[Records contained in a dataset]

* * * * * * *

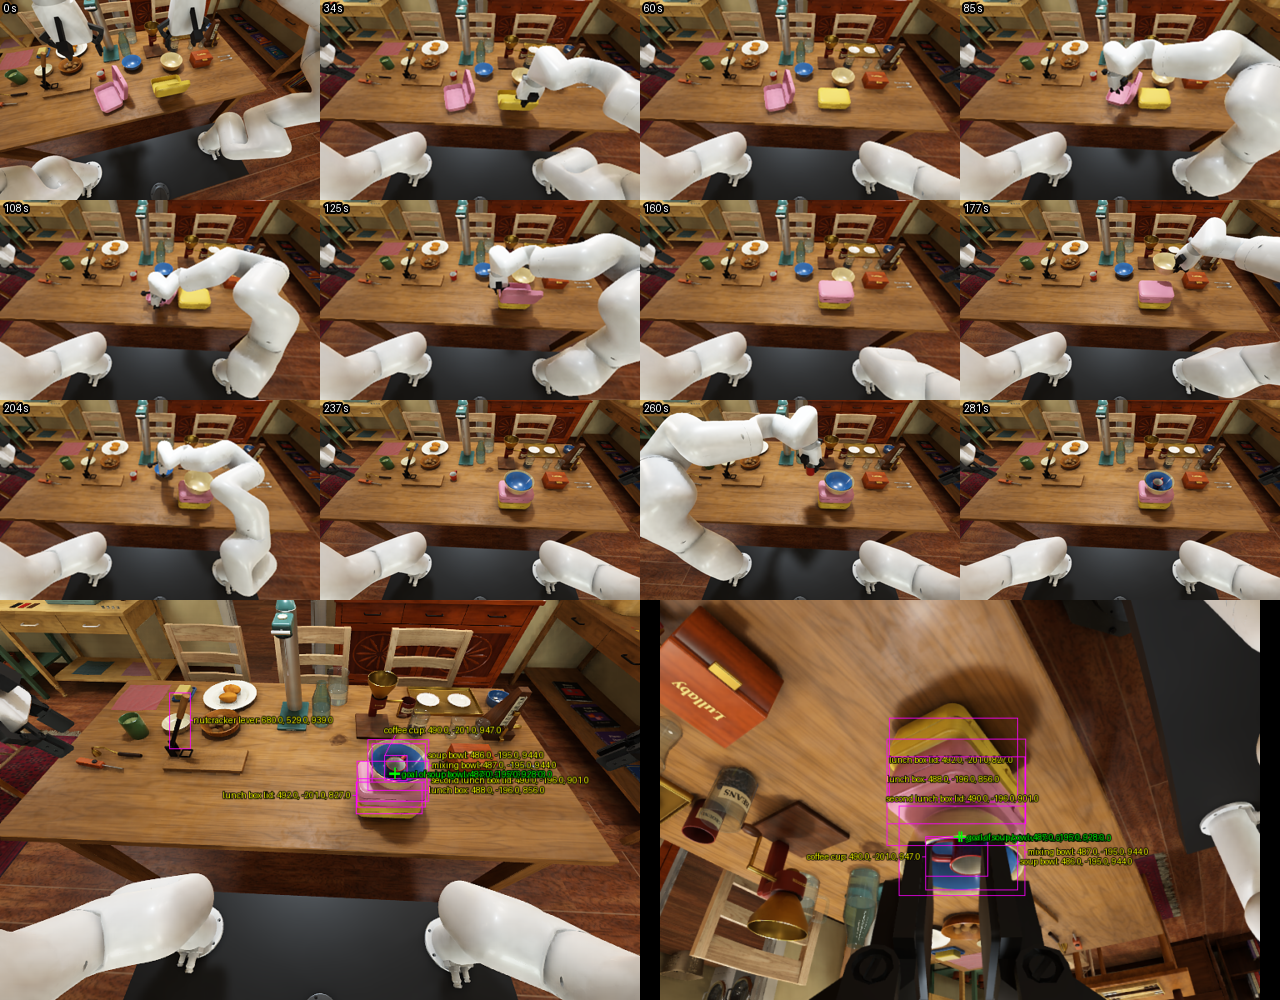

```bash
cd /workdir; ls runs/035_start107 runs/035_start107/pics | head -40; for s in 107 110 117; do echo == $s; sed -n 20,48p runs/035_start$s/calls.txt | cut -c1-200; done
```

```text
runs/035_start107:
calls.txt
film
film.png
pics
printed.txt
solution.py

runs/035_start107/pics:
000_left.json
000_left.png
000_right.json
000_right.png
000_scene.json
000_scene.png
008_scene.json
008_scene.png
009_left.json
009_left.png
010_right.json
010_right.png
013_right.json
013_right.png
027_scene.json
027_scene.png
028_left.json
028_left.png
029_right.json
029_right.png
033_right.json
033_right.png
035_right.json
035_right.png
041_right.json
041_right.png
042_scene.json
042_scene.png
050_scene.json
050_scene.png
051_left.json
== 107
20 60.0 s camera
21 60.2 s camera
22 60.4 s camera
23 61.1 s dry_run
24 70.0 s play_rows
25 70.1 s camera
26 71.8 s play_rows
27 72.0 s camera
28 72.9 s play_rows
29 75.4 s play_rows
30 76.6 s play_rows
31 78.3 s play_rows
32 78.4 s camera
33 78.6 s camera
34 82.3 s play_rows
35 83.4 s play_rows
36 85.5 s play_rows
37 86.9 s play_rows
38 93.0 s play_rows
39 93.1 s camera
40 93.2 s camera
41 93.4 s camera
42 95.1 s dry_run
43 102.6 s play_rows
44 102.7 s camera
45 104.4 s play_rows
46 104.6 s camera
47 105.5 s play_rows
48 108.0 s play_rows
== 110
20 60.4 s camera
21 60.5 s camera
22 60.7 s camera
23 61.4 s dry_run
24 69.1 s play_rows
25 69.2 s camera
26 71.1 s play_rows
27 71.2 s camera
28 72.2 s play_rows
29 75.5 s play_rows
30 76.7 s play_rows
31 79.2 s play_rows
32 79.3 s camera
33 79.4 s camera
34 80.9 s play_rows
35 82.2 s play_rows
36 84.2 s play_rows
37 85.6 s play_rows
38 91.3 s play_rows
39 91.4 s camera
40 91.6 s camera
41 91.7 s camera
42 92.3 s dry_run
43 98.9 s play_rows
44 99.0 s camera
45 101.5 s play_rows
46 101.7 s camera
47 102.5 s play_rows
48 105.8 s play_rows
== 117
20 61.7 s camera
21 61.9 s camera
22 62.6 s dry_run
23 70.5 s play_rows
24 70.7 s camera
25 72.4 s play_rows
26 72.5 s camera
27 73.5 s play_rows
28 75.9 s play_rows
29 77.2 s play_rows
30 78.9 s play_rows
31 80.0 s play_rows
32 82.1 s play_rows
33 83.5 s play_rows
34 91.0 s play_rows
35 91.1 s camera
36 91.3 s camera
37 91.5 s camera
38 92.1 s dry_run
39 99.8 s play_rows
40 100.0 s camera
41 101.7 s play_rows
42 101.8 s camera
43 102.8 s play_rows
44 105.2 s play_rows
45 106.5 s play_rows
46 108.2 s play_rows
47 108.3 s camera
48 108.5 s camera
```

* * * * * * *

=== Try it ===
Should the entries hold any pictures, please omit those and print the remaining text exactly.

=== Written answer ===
```bash
cd /workdir; ls runs/035_start107 runs/035_start107/pics | head -40; for s in 107 110 117; do echo == $s; sed -n 20,48p runs/035_start$s/calls.txt | cut -c1-200; done
```

```text
runs/035_start107:
calls.txt
film
film.png
pics
printed.txt
solution.py

runs/035_start107/pics:
000_left.json
000_left.png
000_right.json
000_right.png
000_scene.json
000_scene.png
008_scene.json
008_scene.png
009_left.json
009_left.png
010_right.json
010_right.png
013_right.json
013_right.png
027_scene.json
027_scene.png
028_left.json
028_left.png
029_right.json
029_right.png
033_right.json
033_right.png
035_right.json
035_right.png
041_right.json
041_right.png
042_scene.json
042_scene.png
050_scene.json
050_scene.png
051_left.json
== 107
20 60.0 s camera
21 60.2 s camera
22 60.4 s camera
23 61.1 s dry_run
24 70.0 s play_rows
25 70.1 s camera
26 71.8 s play_rows
27 72.0 s camera
28 72.9 s play_rows
29 75.4 s play_rows
30 76.6 s play_rows
31 78.3 s play_rows
32 78.4 s camera
33 78.6 s camera
34 82.3 s play_rows
35 83.4 s play_rows
36 85.5 s play_rows
37 86.9 s play_rows
38 93.0 s play_rows
39 93.1 s camera
40 93.2 s camera
41 93.4 s camera
42 95.1 s dry_run
43 102.6 s play_rows
44 102.7 s camera
45 104.4 s play_rows
46 104.6 s camera
47 105.5 s play_rows
48 108.0 s play_rows
== 110
20 60.4 s camera
21 60.5 s camera
22 60.7 s camera
23 61.4 s dry_run
24 69.1 s play_rows
25 69.2 s camera
26 71.1 s play_rows
27 71.2 s camera
28 72.2 s play_rows
29 75.5 s play_rows
30 76.7 s play_rows
31 79.2 s play_rows
32 79.3 s camera
33 79.4 s camera
34 80.9 s play_rows
35 82.2 s play_rows
36 84.2 s play_rows
37 85.6 s play_rows
38 91.3 s play_rows
39 91.4 s camera
40 91.6 s camera
41 91.7 s camera
42 92.3 s dry_run
43 98.9 s play_rows
44 99.0 s camera
45 101.5 s play_rows
46 101.7 s camera
47 102.5 s play_rows
48 105.8 s play_rows
== 117
20 61.7 s camera
21 61.9 s camera
22 62.6 s dry_run
23 70.5 s play_rows
24 70.7 s camera
25 72.4 s play_rows
26 72.5 s camera
27 73.5 s play_rows
28 75.9 s play_rows
29 77.2 s play_rows
30 78.9 s play_rows
31 80.0 s play_rows
32 82.1 s play_rows
33 83.5 s play_rows
34 91.0 s play_rows
35 91.1 s camera
36 91.3 s camera
37 91.5 s camera
38 92.1 s dry_run
39 99.8 s play_rows
40 100.0 s camera
41 101.7 s play_rows
42 101.8 s camera
43 102.8 s play_rows
44 105.2 s play_rows
45 106.5 s play_rows
46 108.2 s play_rows
47 108.3 s camera
48 108.5 s camera
```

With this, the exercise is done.